La Catalogne a besoin de nous
(texte
lu devant le Consulat d’Espagne à Montpellier,
le
27 mars 2018, à 18h30 par Jean-Claude Llinares,
du
CDR de Béziers «La Barceloneta»)
La
Catalogne a besoin de nous. Depuis dimanche, depuis sept mois, depuis
trois-cent-quatre ans.
Dimanche,
le président Carles Puigdemont, chef d'État légitime de la
Catalogne a été arrêté à la frontière du Danemark et de
l'Allemagne et remis à la justice allemande pour son éventuelle
extradition vers l'Espagne. Sa voiture était munie d'une balise GPS,
installée par les services secrets espagnols (CNI) dont une dizaine
de membres suivaient le véhicule.
Il
y a sept mois, une série d'attentats islamistes avaient lieu à
Barcelone et à Cambrils, se soldant par la mort de 15 personnes et
une centaine de blessés. L'enquête a conduit à un Imam de Ripoll,
indicateur de la police espagnole. Tout porte à croire qu'il
s'agissait d'une tentative de déstabilisation de la Catalogne,
tentative qui a fait long feu en raison de sa résolution rapide par
les Mossos d'Esquadra, sans l’aide des services policiers et
d'intelligence de l'État espagnol ni d'interpol.
Il
y a trois-cent-quatre ans, la Catalogne tombait devant les troupes de
Madrid et d'une nouvelle dynastie, les Bourbons, qui règnent encore
aujourd'hui grâce à leur restauration par le dictateur Franco.
Depuis trois-cents ans, à l'exception de sporadiques années, la
langue, la culture, l'éducation catalanes ont été foulées aux
pieds, marginalisées et n'ont dû leur survie qu'au volontarisme des
familles et du tissu associatif (chœurs, associations de quartiers,
cercles paroissiaux et ouvriers).
Un
printemps catalan germe et prend une force insoupçonnée et
cependant fort logique. Ce ne sera pas le printemps des sourires. La
répression des 20 septembre, 1er et 27 octobre, les emprisonnements,
les exils, l'imposition de l'article 155, le vol d'œuvres d'arts
dans ce cadre d'exception, la mainmise sur la police et les
institutions catalanes, la tentative de juguler l'éducation catalane
et d'imposer le retour au castillan, tout concourt à une affirmation
de la démocratie catalane qui a besoin de ses nations-sœurs et, au
premier chef, de la France, mère des républiques modernes.
Contrastant
avec les emprisonnements politiques, la mise en liberté de
dignitaires du parti corrompu au pouvoir ou d'un membre de la famille
royale espagnole, rend plus que nécessaire, par delà la question
catalane, un débat sur les institutions espagnoles. Car les
Catalans, que l'on taxe souvent d'égoïstes, par méconnaissance, ne
veulent pas seulement l'indépendance de leur nation, ils visent à
l'instauration de la république. Le 21 décembre dernier, los
d'élections imposées par Madrid, les partis favorables à
l'indépendance de la Catalogne ont obtenu la victoire avec près de
48% des suffrages. Depuis plus de trois mois Madrid perpétue
l'article 155 et se refuse à reconnaître cette victoire. Pire, le
gouvernement espagnol essaie par tous les moyens d'imposer la
désignation d'un président de consensus, autrement dit d'un pantin
au service de la monarchie bananière qui appauvrit son pays.
Un
hiver catalan
Le
printemps est venu, dans l'éclat des bourgeons,
au
bras des amoureux qui les frôlent en fredonnant.

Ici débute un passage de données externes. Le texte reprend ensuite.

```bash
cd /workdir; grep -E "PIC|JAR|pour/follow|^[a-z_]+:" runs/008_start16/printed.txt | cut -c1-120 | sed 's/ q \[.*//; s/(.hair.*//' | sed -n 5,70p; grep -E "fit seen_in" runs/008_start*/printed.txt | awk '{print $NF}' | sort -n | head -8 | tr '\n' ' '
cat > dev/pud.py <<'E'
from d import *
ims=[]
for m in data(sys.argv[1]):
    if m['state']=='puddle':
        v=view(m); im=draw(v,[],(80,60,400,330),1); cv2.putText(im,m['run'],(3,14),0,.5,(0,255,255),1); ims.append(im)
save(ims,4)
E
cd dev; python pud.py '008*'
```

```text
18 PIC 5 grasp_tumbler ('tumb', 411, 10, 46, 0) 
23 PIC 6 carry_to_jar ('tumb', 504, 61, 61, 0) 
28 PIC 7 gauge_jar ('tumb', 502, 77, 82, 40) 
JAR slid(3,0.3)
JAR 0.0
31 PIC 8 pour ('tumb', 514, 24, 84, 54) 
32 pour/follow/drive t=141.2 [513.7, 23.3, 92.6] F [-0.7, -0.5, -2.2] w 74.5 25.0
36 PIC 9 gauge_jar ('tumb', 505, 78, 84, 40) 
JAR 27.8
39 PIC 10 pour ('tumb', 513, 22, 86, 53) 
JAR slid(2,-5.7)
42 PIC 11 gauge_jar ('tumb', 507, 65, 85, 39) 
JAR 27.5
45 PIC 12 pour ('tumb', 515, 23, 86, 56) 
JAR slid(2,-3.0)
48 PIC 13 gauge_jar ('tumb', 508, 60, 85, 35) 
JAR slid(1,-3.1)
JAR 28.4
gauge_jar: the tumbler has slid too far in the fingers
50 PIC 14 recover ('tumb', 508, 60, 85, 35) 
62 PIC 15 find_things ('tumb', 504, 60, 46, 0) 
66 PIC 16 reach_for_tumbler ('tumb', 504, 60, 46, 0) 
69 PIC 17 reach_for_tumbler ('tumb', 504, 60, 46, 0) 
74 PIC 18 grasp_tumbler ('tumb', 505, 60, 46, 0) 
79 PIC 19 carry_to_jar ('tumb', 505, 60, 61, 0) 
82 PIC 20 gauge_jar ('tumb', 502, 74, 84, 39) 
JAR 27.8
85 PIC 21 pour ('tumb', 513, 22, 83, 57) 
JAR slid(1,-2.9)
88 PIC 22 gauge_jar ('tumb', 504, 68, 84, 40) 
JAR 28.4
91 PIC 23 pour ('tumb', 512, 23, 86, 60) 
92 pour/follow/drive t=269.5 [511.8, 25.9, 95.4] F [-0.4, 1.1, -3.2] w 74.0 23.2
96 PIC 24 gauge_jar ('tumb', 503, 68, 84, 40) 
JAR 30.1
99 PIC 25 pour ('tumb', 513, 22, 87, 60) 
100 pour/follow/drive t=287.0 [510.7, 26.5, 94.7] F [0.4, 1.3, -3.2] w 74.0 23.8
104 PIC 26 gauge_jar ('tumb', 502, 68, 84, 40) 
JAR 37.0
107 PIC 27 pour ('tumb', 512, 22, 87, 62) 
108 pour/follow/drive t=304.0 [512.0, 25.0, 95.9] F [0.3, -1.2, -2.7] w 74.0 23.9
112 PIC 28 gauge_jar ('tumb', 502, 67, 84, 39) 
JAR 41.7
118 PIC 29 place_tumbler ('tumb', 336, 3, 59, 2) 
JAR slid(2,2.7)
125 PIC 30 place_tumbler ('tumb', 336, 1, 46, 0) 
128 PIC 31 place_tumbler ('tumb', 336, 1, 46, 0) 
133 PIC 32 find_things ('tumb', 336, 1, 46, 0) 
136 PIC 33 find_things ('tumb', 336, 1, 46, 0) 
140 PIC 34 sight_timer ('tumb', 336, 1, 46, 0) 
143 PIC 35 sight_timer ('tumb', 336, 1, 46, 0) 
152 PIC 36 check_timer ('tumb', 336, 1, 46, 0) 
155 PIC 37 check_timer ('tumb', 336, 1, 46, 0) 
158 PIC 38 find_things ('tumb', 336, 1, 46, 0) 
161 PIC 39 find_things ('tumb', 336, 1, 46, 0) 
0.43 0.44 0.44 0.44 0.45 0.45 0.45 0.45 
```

Le printemps est venu, en pleine lumière, sur la neige
fondante
des glaciers et dans les cocktails andalous.
Mais le printemps tarde, à l'ombre gelée des prisons.
En
Castille ou dans la lointaine Allemagne. Les barreaux
épais
tranchent, seconde après seconde, les espoirs innocents.
La rue s'échauffe et tourbillonne. On tient à distance les
policiers
félons qui foncent dans la foule et rient aux visages
entamés.
Un dimanche de braise a réuni les foules. Taisez-vous
donc et laissez-les crier. Les geôles jamais ne s'ouvriront,
à
moins que la clameur, brûlante, des barreaux fassent fondre
le métal glacé. Le printemps est venu, l'automne avait menti
et
vos frères humains attendent de votre langue qu'elle les délie.